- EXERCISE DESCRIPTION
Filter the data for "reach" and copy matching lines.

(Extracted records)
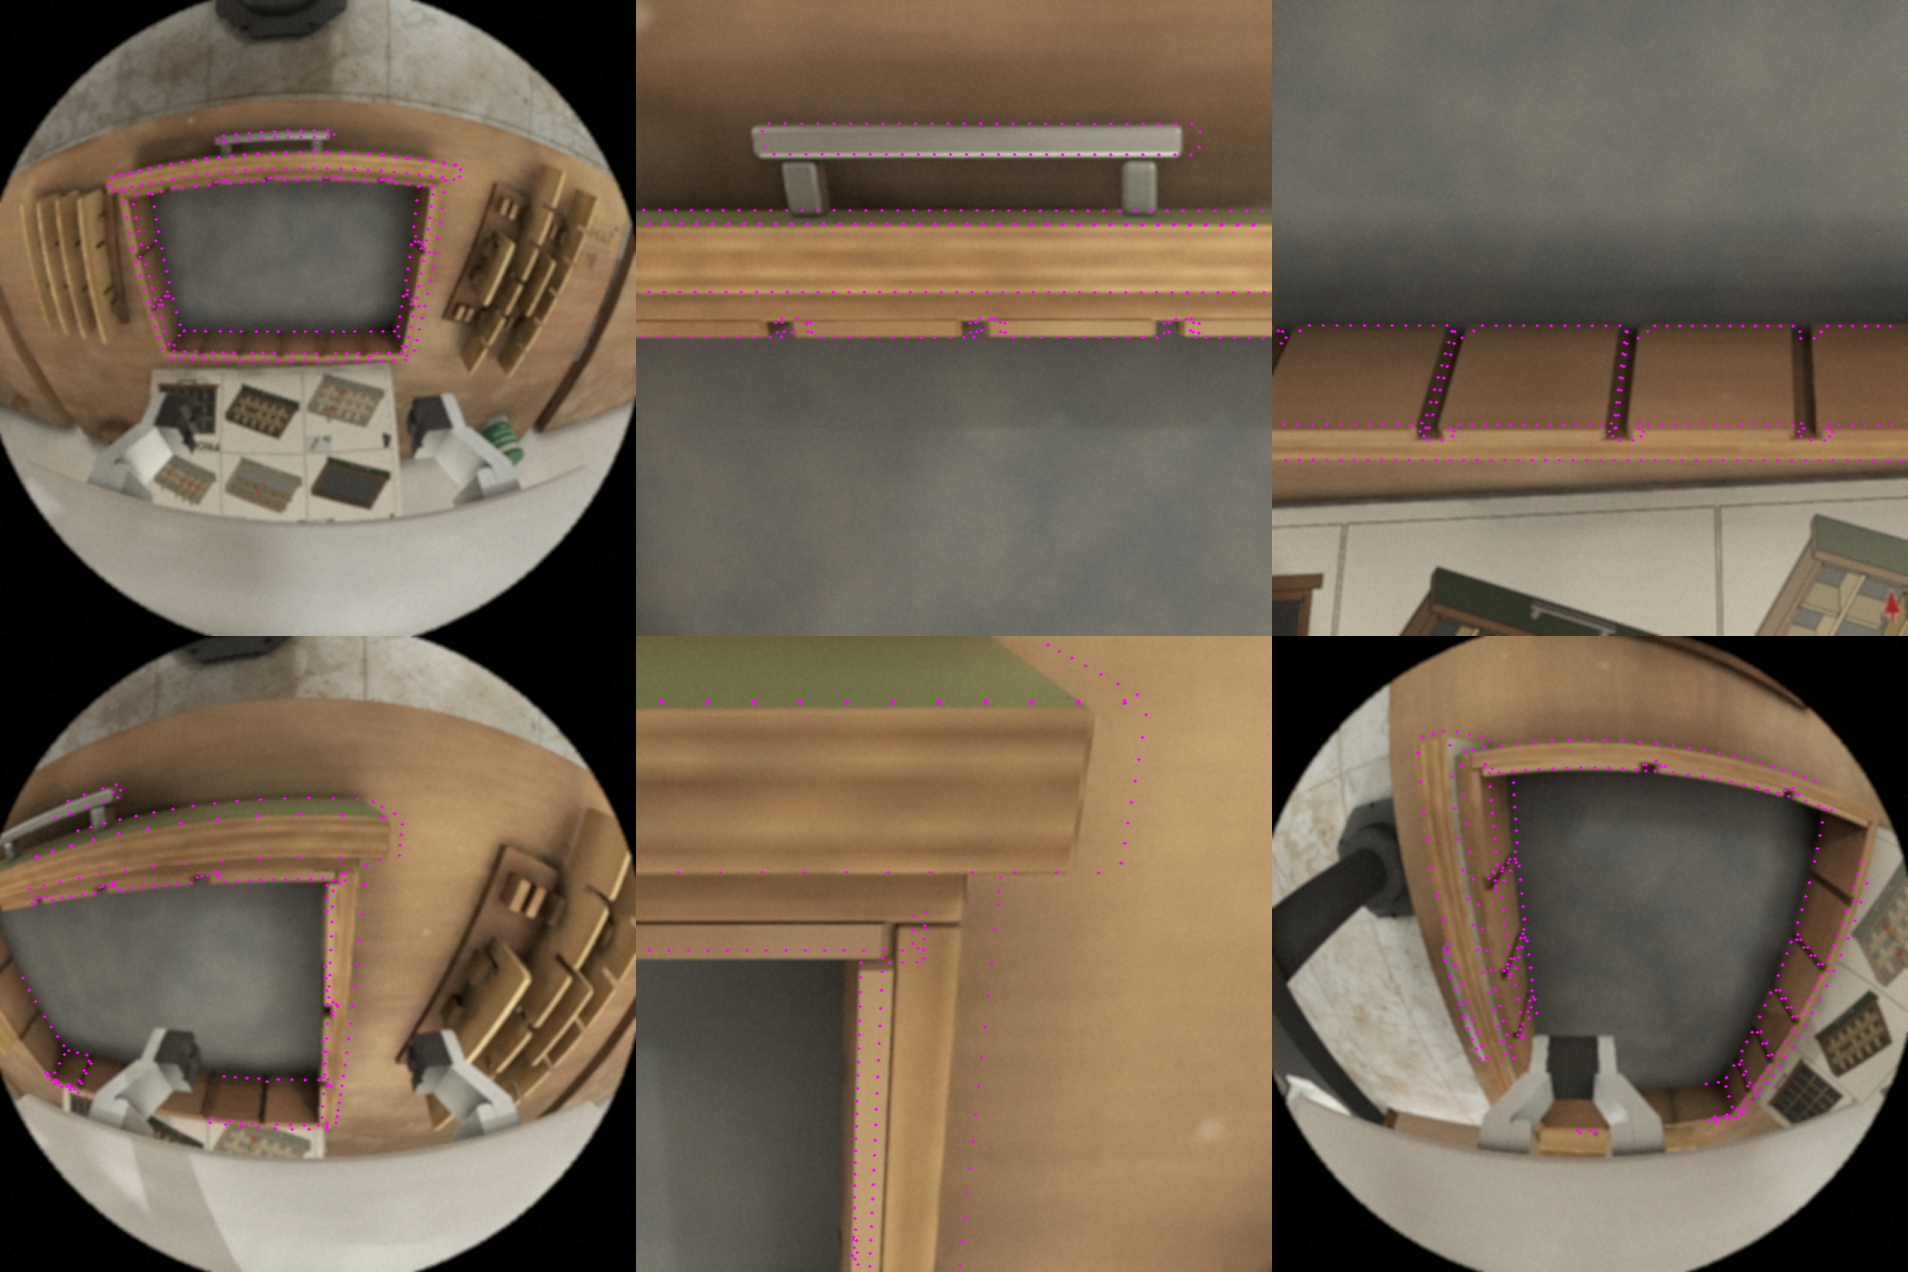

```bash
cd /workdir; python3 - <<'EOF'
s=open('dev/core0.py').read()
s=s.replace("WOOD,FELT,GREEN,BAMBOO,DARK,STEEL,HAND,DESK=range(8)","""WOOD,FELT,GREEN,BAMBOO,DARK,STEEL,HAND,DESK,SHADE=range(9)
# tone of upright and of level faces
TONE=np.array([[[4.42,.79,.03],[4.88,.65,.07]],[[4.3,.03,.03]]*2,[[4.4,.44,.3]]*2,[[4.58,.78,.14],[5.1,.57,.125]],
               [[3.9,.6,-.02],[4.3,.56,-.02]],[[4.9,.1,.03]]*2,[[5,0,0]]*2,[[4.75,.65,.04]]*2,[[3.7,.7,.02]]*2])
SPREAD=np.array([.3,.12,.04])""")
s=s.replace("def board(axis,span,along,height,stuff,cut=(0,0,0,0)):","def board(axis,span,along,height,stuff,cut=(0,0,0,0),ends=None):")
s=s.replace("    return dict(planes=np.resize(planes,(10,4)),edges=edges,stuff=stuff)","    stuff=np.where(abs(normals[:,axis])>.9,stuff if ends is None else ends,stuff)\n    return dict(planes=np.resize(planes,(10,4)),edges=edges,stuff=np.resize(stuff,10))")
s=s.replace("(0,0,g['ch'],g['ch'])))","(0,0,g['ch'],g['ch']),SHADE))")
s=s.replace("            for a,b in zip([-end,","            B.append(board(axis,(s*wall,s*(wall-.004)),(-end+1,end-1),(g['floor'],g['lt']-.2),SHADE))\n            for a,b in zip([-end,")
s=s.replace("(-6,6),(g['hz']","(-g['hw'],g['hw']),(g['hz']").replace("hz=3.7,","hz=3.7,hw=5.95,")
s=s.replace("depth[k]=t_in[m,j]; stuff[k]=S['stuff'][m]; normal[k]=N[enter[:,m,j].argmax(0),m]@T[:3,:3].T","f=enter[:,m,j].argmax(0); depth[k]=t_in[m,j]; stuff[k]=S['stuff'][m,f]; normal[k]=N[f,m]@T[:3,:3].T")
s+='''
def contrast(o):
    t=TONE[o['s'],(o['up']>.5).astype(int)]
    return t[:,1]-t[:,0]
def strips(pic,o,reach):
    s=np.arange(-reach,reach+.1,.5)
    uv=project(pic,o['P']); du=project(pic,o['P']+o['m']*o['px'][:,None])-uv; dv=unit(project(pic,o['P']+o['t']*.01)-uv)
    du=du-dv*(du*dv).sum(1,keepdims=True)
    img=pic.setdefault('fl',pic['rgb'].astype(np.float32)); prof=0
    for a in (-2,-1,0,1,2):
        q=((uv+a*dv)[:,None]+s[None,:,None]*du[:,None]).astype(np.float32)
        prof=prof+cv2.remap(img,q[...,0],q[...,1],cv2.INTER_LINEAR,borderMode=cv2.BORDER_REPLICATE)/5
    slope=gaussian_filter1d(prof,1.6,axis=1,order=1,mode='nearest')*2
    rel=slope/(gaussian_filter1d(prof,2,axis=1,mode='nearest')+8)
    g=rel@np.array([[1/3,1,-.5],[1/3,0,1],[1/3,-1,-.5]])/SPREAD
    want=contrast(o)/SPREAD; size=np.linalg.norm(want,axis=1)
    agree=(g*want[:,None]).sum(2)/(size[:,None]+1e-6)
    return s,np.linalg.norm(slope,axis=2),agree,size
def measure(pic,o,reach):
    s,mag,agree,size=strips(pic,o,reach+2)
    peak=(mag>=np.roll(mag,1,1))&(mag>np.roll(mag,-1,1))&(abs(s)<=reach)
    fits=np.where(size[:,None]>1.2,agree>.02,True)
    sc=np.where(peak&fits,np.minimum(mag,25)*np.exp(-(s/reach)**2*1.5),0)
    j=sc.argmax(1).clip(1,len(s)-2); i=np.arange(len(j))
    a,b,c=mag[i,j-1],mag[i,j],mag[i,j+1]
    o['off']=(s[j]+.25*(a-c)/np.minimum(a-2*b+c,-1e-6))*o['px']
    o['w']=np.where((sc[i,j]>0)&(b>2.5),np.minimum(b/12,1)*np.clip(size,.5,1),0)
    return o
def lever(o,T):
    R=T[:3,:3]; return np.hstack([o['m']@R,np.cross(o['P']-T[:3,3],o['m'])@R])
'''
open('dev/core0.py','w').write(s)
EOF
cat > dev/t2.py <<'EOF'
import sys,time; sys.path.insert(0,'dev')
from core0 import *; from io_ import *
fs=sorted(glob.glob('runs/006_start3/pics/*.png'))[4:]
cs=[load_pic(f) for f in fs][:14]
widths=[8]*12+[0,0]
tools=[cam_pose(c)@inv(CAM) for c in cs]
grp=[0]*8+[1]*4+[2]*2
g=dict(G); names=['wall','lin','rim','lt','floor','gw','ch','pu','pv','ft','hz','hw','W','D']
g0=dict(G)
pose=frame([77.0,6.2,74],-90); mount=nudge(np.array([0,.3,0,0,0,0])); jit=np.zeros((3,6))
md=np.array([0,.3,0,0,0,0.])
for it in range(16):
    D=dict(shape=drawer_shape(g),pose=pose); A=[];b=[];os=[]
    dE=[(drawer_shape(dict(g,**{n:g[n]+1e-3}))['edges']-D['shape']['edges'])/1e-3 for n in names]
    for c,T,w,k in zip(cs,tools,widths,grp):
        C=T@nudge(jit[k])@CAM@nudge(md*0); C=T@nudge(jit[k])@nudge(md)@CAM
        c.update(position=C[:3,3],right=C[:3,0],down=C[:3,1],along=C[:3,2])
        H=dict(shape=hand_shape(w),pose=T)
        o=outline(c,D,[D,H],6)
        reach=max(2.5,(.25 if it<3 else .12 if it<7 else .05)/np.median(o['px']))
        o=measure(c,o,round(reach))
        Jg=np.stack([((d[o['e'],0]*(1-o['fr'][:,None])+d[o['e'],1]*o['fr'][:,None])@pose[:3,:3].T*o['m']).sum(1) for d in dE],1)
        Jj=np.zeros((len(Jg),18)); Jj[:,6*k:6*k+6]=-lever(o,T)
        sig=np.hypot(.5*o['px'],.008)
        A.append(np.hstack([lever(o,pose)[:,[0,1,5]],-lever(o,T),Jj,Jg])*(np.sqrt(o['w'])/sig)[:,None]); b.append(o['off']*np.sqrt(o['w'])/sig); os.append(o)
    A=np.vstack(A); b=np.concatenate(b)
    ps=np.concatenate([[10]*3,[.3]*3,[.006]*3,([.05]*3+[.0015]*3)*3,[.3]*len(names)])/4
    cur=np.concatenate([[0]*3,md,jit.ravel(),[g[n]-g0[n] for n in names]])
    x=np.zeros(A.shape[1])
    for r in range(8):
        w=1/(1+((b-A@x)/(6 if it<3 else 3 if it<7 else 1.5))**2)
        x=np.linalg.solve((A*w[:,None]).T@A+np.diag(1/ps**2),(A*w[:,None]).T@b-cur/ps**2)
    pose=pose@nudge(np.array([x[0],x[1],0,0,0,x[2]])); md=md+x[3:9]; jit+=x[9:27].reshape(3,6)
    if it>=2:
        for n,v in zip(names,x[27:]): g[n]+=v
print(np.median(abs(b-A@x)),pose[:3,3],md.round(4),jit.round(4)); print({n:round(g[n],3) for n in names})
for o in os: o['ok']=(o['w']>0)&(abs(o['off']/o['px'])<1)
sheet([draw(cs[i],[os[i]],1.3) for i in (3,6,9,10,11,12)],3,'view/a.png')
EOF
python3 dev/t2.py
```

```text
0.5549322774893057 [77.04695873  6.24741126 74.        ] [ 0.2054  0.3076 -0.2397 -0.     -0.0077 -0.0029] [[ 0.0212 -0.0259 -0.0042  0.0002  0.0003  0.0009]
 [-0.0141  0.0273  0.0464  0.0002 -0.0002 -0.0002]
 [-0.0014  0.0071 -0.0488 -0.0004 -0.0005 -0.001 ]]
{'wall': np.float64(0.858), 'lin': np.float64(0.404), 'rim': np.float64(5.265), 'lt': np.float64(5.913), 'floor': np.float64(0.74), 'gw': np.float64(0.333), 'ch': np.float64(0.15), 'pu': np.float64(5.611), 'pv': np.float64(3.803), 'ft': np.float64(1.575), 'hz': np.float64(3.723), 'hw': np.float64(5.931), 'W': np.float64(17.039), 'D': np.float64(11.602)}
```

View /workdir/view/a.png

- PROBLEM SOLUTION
def strips(pic,o,reach):
    s=np.arange(-reach,reach+.1,.5)
def measure(pic,o,reach):
    s,mag,agree,size=strips(pic,o,reach+2)
    peak=(mag>=np.roll(mag,1,1))&(mag>np.roll(mag,-1,1))&(abs(s)<=reach)
    sc=np.where(peak&fits,np.minimum(mag,25)*np.exp(-(s/reach)**2*1.5),0)
        reach=max(2.5,(.25 if it<3 else .12 if it<7 else .05)/np.median(o['px']))
        o=measure(c,o,round(reach))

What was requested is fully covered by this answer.